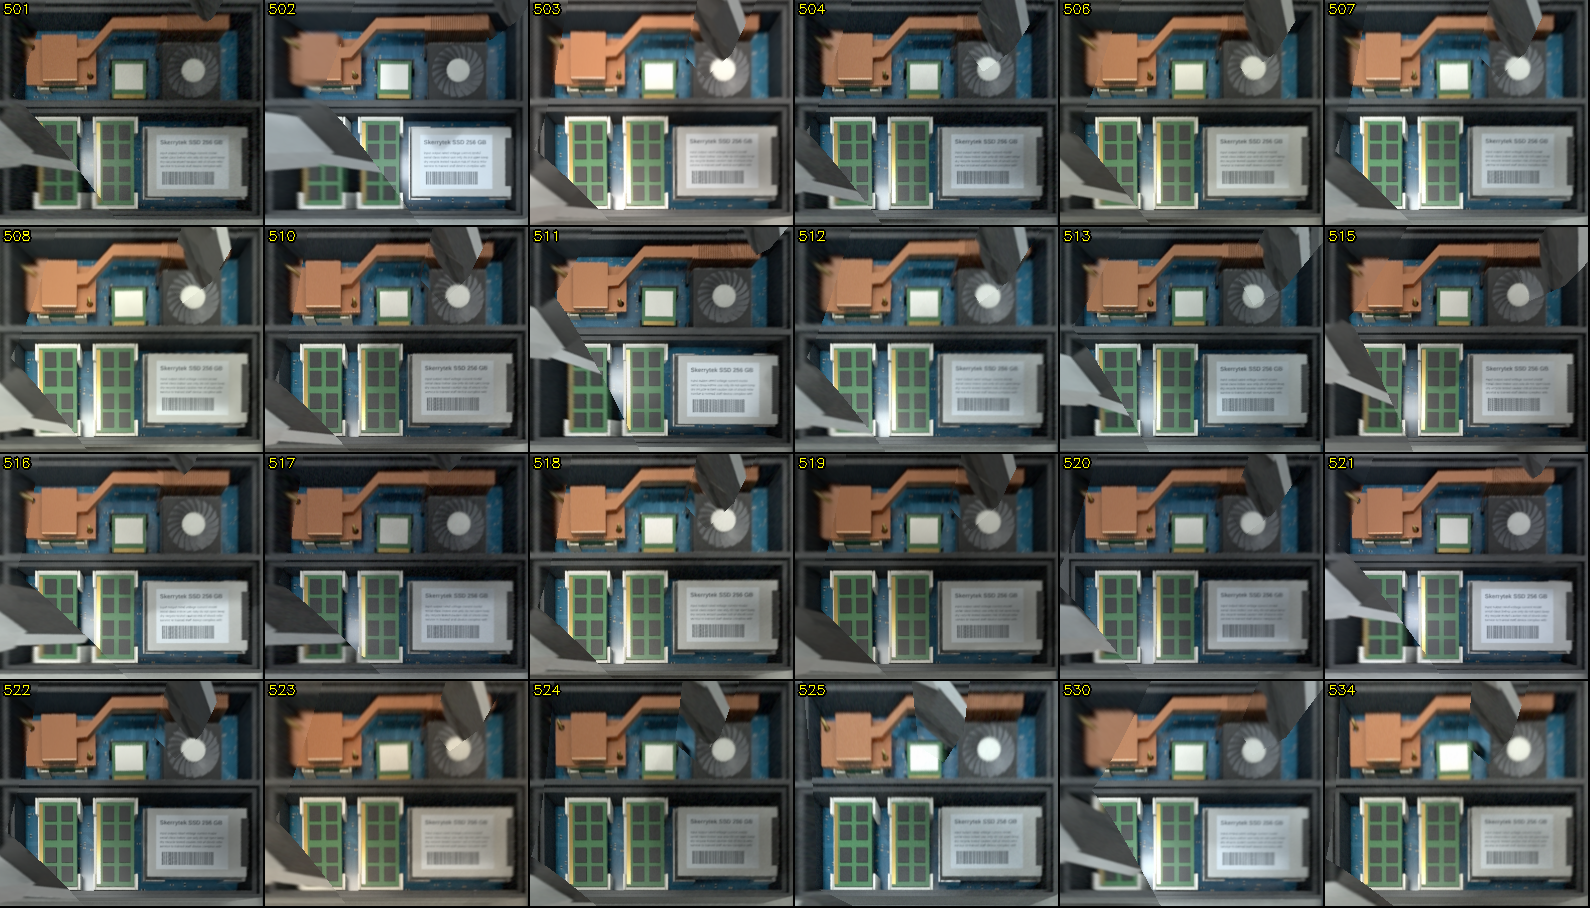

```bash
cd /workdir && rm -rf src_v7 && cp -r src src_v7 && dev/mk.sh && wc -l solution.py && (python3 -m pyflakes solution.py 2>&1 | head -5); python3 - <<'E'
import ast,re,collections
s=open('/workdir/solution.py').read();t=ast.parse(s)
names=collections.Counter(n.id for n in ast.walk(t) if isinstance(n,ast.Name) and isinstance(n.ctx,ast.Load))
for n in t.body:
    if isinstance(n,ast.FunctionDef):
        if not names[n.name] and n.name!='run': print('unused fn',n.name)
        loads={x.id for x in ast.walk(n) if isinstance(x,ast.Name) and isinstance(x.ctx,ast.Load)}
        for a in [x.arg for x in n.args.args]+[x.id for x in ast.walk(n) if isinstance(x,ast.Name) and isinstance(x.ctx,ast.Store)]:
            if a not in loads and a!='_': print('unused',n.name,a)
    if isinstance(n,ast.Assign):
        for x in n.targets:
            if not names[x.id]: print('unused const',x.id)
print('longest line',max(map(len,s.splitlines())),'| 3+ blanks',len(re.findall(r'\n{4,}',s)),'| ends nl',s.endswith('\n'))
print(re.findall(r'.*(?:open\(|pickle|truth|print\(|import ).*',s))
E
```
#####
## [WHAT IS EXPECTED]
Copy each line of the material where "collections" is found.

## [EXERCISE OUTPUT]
import ast,re,collections
names=collections.Counter(n.id for n in ast.walk(t) if isinstance(n,ast.Name) and isinstance(n.ctx,ast.Load))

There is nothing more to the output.